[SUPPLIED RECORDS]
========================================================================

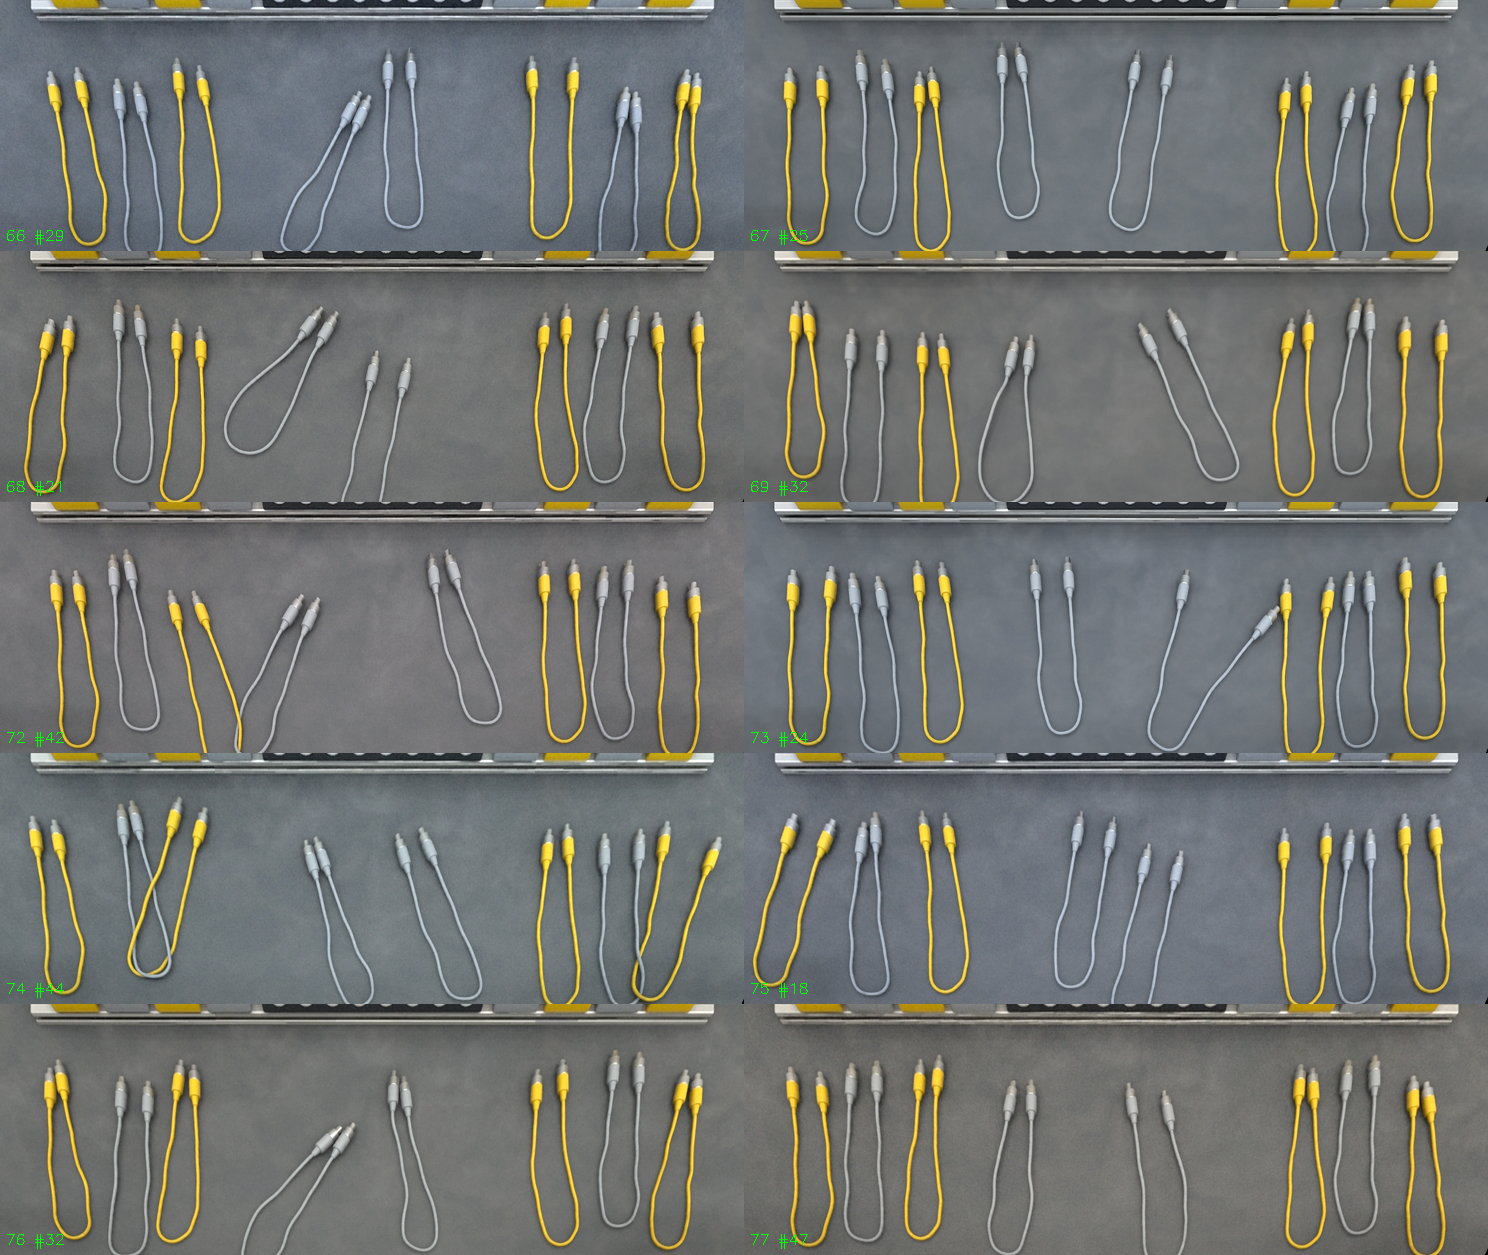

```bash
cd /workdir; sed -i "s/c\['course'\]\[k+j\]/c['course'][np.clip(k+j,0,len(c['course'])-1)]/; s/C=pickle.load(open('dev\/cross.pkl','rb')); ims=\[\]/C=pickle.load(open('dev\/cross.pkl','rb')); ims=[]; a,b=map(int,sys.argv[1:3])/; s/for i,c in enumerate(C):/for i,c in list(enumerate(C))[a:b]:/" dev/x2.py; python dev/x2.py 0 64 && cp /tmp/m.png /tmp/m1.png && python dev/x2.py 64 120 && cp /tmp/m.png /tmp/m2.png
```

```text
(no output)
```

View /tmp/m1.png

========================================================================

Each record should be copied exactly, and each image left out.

```bash
cd /workdir; sed -i "s/c\['course'\]\[k+j\]/c['course'][np.clip(k+j,0,len(c['course'])-1)]/; s/C=pickle.load(open('dev\/cross.pkl','rb')); ims=\[\]/C=pickle.load(open('dev\/cross.pkl','rb')); ims=[]; a,b=map(int,sys.argv[1:3])/; s/for i,c in enumerate(C):/for i,c in list(enumerate(C))[a:b]:/" dev/x2.py; python dev/x2.py 0 64 && cp /tmp/m.png /tmp/m1.png && python dev/x2.py 64 120 && cp /tmp/m.png /tmp/m2.png
```

```text
(no output)
```

View /tmp/m1.png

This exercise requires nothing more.